With respect to hospitalization rates, in the Olmsted County Study, 24% of patients with HF-PEF were never hospitalized, 51% hospitalized once, and 25% hospitalized more than twice over a 5-year period.³⁸ Patients with systolic HF had significantly more hospitalizations (41% once and 49% more than twice over the same 5-year period). In hospital cohort studies, the reported rates of rehospitalization are similar between those with low and preserved EF. In the aforementioned Canadian EFFECT Study, there was no significant difference in either 30-day (4.5% v 4.9% for HF-PEF and systolic HF respectively, P = 0.66) or 1-year readmission rates (13.5% v 16.1% for HF-PEF and systolic HF respectively, P = 0.09) in patients who survived the index HF admission.³⁹

Similarly, in the EuroHeart Failure Survey, rates of early (within 12 weeks) readmission were almost identical (and impressively high) between both groups (22% and 21% for HF-PEF and systolic HF respectively, P = 0.47), indicating that, regardless of LV EF, approximately one in five patients may experience an early (and costly) readmission to hospital.²⁵

In terms of mortality, in the Framingham Study, patients with systolic HF had an annual mortality rate of 18.9% compared to 4.1% in age-and sex-matched controls with HF-PEF (over 6.2 years follow-up).⁴⁰ Median survival was 4.3 years in those with systolic HF and 7.1 years in those with HF-PEF. A contemporary insight into comparative prognosis comes from the Candesartan in Heart Failure Reduction in Mortality (CHARM) Study which enrolled 7601 patients with symptomatic HF (over 25% of whom had preserved LVEF). The CHARM investigators related baseline LVEF to outcome in 7599 patients with symptomatic HF (of whom 55% were receiving a beta-blocker) randomized to receive candesartan or placebo.⁴¹ Over a median follow-up of 38 months, the hazard ratio (HR) for all-cause mortality increased by 39% for every 10% reduction in LVEF below 45% (HR 1.39; 95% confidence interval (CI) 1.32–1.46).
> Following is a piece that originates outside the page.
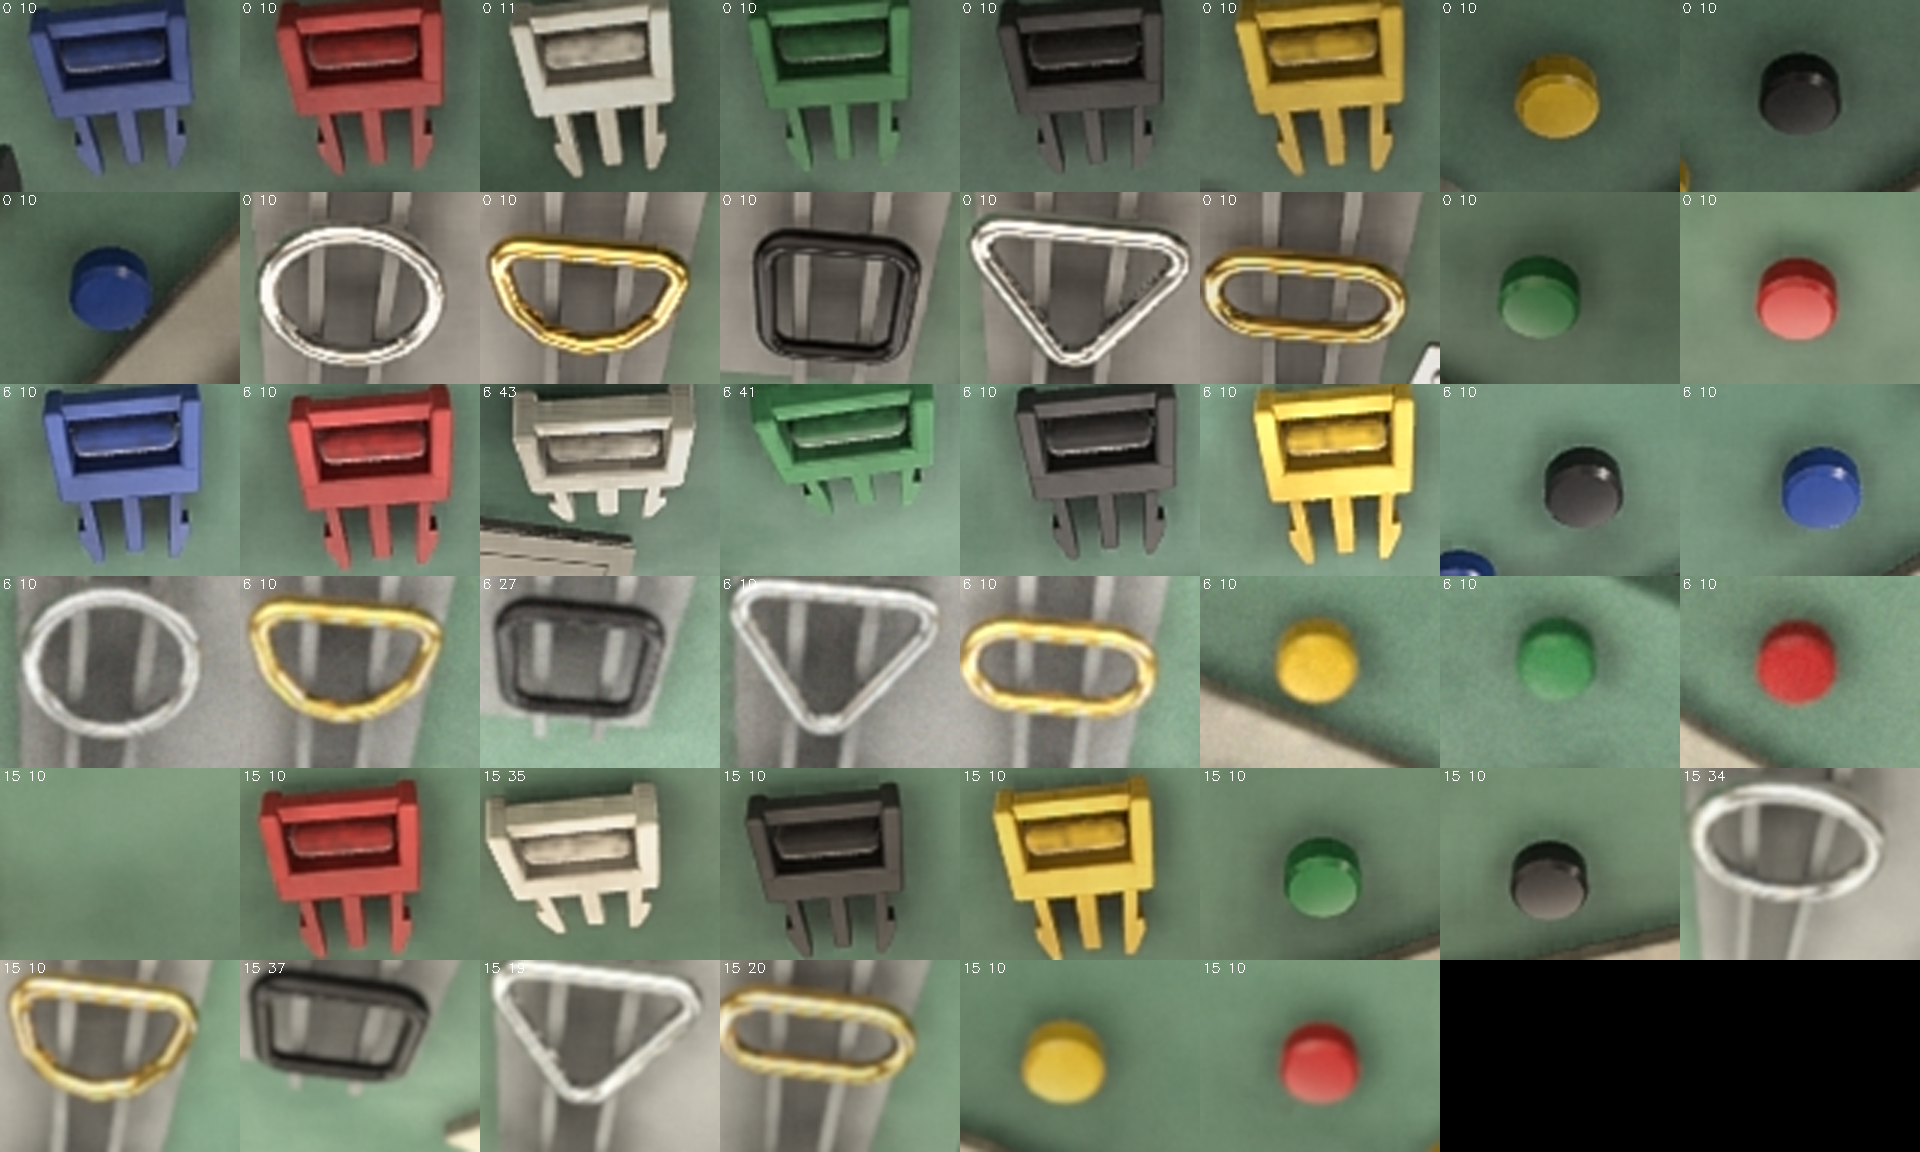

In contrast to the aforementioned population-based and clinical trial data, two contemporary hospital-based cohort studies suggest that there is little difference in outcome between these patient groups. In the Canadian EFFECT Study, both 30-day (7.1% v 5.3%, P = 0.08) and 1-year mortality (25.5% v 22.2%, P = 0.07) rates were broadly similar between systolic HF and HF-PEF respectively.³⁹ Similarly, 5-year survival rates were only marginally better in those with HF-PEF in the Olmsted County Study (HR 0.96, 95% CI 0.93 –1.00, P = 0.03).²³ It is difficult to accurately explain the differences between these data and those observed in the CHARM population which may suggest the need for care in extrapolating clinical course from trials to the general population.

Epidemiology of HF in the developing world

Data describing the epidemiology of HF in the developing world are scarce and are somewhat limited to single-center hospital-based studies. This reflects the relative difficulty of conducting large-scale studies in communities with finite resources. Furthermore, studies often lack objective measures of LV function and accurate determinants of etiology principally because of inaccessibility to specialist tests. Whereas cardiovascular disease is the principal cause of death in the developed world, it represents only around a quarter of deaths in the developing nations. In contrast, whereas mortality rates have generally declined in the developed world, cardiovascular events are accelerating elsewhere (particularly Asia), in parallel with the emergence of industrialization, “Western” lifestyle and greater longevity.⁴² This is often referred to as “epidemiologic transition”. Current projections predict that in the next two decades, cardiovascular disease (and undoubtedly associated HF) will emerge as the dominant cause of death in these regions.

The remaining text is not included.